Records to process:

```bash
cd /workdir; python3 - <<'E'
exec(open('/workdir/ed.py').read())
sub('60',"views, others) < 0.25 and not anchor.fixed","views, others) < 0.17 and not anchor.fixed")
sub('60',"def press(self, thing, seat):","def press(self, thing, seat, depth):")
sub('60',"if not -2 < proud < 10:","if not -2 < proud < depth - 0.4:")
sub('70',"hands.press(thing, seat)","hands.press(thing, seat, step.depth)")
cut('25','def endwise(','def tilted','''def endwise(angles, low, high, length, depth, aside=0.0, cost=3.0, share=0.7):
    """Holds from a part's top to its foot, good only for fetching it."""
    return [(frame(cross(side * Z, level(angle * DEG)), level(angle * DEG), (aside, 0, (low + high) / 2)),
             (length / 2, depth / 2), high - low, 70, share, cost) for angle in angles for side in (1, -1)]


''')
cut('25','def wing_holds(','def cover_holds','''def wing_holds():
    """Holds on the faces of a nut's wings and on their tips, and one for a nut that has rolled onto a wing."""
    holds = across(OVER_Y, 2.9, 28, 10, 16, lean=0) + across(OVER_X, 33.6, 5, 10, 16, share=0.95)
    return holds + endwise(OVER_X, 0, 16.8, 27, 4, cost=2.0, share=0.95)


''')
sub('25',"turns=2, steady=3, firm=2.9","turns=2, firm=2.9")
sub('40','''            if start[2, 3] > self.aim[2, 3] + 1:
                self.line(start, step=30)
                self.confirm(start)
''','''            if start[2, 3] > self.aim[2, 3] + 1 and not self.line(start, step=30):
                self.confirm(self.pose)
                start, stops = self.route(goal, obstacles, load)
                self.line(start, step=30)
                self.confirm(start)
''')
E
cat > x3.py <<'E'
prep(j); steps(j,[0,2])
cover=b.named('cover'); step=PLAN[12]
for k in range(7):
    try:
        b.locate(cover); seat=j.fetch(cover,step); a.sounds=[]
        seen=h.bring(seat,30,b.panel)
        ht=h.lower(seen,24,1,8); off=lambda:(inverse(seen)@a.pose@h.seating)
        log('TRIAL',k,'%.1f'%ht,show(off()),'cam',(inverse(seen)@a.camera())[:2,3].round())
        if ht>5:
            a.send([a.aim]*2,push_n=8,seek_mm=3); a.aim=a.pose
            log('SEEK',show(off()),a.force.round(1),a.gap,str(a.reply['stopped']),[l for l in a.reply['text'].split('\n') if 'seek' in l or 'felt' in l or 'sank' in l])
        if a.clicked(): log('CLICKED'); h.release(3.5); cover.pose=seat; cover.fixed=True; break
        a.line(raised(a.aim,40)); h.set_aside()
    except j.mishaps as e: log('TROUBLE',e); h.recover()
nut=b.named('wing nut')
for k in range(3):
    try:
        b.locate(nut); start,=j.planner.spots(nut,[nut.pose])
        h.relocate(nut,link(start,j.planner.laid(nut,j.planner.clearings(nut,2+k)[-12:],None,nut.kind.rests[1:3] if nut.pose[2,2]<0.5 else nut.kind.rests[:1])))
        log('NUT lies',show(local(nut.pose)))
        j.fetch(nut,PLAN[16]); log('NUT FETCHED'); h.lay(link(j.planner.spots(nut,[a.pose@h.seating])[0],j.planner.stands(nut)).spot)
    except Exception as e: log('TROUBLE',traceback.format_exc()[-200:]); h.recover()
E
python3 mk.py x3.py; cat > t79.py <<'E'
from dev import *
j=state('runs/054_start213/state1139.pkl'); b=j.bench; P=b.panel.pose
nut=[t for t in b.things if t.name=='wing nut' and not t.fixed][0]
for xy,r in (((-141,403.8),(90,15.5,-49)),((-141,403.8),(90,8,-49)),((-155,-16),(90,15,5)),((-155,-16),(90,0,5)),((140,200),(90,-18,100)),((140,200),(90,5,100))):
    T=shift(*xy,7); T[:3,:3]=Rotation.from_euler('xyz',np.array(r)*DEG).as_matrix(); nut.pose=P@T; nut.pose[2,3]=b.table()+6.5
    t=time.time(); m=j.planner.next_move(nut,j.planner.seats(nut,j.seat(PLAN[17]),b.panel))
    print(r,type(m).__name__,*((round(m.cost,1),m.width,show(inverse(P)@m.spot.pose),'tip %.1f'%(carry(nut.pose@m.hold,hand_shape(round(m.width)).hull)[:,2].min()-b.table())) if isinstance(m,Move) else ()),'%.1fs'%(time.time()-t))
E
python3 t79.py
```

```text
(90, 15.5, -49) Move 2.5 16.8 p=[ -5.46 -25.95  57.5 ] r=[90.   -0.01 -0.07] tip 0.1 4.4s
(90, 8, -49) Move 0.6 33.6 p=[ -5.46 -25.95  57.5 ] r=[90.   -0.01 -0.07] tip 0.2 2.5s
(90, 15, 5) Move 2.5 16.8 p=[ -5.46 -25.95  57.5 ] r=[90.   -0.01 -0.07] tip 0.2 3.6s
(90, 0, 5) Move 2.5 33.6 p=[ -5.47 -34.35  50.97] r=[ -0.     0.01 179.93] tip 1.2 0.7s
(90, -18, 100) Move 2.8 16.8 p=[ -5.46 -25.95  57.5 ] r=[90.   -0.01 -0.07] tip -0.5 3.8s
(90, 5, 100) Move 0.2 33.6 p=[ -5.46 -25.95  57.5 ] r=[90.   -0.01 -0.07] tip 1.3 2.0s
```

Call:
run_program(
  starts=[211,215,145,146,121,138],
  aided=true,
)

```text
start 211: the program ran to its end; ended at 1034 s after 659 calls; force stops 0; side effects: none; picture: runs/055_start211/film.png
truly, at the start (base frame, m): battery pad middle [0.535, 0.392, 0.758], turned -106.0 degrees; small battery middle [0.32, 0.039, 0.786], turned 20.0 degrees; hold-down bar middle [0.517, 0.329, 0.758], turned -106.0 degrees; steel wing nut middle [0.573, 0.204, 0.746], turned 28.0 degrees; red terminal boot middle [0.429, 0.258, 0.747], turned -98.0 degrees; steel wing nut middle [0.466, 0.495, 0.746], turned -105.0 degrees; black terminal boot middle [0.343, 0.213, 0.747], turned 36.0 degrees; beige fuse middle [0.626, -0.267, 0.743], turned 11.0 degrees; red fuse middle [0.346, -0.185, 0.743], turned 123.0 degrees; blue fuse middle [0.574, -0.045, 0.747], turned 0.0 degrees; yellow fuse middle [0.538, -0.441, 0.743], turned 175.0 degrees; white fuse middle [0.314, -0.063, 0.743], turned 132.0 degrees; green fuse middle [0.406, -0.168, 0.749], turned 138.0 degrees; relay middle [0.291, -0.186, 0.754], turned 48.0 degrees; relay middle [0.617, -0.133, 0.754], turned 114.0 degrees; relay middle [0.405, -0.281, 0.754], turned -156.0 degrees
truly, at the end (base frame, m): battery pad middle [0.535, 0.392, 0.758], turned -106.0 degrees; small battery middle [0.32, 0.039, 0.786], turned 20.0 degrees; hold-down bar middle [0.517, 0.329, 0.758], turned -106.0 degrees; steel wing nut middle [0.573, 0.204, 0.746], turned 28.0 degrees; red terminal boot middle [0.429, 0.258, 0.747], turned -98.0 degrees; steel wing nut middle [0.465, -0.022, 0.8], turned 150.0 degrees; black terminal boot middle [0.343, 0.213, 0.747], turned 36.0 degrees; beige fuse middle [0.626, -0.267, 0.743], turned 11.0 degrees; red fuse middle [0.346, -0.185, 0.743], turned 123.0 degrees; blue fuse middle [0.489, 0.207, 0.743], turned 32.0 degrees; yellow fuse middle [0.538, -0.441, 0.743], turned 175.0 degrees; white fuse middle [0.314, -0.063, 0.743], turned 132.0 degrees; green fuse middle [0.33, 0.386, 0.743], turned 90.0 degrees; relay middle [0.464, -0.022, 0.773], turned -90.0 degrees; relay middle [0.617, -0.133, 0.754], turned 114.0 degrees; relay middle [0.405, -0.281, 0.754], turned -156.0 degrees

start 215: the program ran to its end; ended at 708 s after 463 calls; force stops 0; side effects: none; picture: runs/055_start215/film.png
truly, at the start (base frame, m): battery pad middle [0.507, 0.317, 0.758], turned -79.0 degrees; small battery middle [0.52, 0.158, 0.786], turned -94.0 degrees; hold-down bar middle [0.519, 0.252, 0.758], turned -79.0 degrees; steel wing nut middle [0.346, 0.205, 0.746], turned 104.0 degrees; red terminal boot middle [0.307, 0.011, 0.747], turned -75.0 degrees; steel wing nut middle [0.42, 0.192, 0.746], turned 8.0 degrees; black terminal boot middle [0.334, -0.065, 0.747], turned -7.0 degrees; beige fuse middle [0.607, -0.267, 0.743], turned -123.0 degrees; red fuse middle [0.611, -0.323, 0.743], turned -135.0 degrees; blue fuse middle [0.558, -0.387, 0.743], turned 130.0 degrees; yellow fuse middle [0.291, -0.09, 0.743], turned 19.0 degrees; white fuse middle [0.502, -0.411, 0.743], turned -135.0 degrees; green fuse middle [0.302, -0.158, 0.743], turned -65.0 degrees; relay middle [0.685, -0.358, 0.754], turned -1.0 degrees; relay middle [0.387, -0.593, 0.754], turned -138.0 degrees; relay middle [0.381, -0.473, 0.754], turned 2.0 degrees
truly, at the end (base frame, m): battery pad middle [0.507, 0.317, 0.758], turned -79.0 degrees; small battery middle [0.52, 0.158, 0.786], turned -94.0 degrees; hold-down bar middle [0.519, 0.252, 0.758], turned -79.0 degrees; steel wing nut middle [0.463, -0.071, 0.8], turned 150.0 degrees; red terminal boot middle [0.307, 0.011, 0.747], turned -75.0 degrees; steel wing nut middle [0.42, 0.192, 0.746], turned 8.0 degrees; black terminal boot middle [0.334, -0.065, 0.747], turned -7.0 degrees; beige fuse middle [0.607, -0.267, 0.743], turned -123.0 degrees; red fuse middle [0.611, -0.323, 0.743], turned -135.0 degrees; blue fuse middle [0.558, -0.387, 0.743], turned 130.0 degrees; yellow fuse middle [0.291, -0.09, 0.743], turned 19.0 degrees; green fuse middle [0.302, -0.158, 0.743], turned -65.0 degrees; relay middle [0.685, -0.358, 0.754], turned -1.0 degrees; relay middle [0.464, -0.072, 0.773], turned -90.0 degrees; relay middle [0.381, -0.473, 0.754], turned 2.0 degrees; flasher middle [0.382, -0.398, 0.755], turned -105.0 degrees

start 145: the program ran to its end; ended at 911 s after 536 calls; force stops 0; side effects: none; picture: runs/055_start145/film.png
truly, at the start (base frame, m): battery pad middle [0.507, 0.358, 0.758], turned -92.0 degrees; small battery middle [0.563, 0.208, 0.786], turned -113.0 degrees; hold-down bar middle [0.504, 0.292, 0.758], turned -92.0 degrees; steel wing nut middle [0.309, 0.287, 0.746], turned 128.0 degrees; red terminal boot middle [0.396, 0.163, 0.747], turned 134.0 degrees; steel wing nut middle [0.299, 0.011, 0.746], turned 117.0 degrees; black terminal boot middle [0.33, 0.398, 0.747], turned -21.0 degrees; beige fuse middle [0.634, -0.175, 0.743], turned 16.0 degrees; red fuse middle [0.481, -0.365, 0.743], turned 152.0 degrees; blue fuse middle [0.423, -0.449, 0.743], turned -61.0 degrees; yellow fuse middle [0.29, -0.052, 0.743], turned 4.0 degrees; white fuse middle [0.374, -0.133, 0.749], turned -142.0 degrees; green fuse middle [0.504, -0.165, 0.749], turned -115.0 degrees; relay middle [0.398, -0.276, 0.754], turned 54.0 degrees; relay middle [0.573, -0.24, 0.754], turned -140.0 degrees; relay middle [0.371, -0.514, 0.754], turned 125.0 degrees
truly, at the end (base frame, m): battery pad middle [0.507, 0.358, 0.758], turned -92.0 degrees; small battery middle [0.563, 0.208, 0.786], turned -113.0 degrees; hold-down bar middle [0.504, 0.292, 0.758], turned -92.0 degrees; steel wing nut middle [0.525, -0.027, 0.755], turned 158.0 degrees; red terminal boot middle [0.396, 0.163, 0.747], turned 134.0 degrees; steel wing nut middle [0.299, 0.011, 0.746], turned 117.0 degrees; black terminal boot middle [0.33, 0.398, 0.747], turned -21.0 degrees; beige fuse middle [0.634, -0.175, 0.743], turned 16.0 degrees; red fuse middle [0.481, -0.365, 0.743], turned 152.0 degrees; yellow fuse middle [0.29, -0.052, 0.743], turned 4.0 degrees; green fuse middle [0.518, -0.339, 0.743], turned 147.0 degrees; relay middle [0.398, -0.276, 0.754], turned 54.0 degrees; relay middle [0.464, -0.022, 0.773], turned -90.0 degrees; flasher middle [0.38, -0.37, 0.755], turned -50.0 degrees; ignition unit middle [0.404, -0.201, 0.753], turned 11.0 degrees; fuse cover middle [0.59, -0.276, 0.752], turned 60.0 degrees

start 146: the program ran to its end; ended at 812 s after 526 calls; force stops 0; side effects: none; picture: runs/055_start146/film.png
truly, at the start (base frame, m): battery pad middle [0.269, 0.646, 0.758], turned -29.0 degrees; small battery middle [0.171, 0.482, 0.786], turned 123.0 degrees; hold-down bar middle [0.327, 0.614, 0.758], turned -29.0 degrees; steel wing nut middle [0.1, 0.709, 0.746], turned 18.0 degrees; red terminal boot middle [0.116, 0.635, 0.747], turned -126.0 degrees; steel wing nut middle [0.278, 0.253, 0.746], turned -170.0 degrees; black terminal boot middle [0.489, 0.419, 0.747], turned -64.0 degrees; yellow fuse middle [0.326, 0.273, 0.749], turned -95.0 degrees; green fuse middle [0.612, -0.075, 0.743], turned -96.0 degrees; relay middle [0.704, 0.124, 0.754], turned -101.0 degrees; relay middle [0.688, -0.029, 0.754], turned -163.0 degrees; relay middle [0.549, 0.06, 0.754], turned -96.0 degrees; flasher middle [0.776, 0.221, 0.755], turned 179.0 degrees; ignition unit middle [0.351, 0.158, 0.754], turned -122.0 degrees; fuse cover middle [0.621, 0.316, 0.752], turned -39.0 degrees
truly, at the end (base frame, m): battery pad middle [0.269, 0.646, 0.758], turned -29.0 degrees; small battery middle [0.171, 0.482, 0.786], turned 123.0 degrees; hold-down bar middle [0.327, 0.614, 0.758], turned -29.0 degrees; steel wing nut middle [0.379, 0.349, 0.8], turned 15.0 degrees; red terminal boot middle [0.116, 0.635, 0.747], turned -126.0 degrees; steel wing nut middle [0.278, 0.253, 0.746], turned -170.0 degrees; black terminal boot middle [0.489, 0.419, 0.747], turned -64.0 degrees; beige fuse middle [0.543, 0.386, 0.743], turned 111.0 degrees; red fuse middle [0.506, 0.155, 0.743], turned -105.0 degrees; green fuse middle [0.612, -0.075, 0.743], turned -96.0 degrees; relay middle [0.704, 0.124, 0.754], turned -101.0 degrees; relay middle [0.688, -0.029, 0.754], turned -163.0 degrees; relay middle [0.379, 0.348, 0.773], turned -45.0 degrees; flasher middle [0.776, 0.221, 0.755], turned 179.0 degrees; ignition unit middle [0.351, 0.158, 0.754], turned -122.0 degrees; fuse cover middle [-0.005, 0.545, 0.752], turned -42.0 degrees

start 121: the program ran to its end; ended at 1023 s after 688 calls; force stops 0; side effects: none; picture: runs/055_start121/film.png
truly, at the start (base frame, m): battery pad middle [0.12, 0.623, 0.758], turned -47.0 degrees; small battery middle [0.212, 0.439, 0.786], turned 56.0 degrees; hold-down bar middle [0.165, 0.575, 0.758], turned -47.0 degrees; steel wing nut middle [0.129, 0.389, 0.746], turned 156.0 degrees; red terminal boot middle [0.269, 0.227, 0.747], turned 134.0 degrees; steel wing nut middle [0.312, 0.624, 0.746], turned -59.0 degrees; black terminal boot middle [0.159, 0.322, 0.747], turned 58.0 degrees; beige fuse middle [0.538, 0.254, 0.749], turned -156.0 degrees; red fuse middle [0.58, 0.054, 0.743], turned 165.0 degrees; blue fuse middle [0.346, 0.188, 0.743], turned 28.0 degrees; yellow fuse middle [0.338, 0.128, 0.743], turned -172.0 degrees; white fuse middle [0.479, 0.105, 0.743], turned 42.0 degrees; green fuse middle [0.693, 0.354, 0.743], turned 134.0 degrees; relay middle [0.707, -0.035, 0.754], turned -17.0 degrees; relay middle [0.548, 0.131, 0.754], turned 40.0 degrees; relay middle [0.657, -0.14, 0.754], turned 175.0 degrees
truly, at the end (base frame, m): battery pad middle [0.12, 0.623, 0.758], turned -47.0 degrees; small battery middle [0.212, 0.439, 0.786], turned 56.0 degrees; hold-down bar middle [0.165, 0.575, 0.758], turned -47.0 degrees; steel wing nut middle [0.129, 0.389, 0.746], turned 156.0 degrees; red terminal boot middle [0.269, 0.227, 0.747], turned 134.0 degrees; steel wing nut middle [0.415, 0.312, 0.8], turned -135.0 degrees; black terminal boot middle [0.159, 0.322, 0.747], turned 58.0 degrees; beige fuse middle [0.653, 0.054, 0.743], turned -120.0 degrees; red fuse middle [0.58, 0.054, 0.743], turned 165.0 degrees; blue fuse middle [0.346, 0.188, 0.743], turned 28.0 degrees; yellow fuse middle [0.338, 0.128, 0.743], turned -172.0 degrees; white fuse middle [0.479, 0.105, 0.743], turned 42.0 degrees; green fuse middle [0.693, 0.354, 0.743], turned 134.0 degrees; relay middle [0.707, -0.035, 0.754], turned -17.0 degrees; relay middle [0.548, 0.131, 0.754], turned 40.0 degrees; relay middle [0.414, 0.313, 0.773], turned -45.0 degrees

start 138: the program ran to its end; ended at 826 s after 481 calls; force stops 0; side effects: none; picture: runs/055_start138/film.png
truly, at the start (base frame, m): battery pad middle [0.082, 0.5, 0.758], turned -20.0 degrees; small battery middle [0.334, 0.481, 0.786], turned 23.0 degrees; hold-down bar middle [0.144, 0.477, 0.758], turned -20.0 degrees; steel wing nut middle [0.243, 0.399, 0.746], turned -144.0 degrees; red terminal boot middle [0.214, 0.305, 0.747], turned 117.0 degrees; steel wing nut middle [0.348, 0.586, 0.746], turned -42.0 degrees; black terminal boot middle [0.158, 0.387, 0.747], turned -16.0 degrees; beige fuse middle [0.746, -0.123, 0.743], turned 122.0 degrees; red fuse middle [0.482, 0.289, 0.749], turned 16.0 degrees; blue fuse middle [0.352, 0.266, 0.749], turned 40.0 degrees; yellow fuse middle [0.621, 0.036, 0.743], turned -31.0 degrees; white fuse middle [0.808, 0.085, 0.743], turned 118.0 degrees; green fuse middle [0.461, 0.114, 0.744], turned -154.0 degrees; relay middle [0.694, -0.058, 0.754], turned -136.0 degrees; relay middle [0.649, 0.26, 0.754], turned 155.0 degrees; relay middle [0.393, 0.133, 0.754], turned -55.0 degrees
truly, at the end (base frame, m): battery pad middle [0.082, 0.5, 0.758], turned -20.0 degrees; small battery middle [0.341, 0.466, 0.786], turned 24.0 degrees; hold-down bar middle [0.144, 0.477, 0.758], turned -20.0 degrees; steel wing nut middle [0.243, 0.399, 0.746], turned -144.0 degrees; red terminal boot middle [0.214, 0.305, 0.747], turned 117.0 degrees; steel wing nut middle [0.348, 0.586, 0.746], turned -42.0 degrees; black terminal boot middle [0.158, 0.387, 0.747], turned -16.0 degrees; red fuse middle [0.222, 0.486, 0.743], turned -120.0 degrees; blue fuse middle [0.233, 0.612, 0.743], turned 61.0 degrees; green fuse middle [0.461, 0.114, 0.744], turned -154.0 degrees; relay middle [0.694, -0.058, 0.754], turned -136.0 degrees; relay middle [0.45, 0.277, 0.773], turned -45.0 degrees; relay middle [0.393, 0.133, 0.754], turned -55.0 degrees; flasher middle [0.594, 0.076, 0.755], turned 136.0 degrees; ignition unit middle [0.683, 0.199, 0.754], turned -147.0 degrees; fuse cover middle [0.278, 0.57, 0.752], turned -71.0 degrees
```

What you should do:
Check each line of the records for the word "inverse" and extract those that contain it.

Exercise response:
        ht=h.lower(seen,24,1,8); off=lambda:(inverse(seen)@a.pose@h.seating)
        log('TRIAL',k,'%.1f'%ht,show(off()),'cam',(inverse(seen)@a.camera())[:2,3].round())
    print(r,type(m).__name__,*((round(m.cost,1),m.width,show(inverse(P)@m.spot.pose),'tip %.1f'%(carry(nut.pose@m.hold,hand_shape(round(m.width)).hull)[:,2].min()-b.table())) if isinstance(m,Move) else ()),'%.1fs'%(time.time()-t))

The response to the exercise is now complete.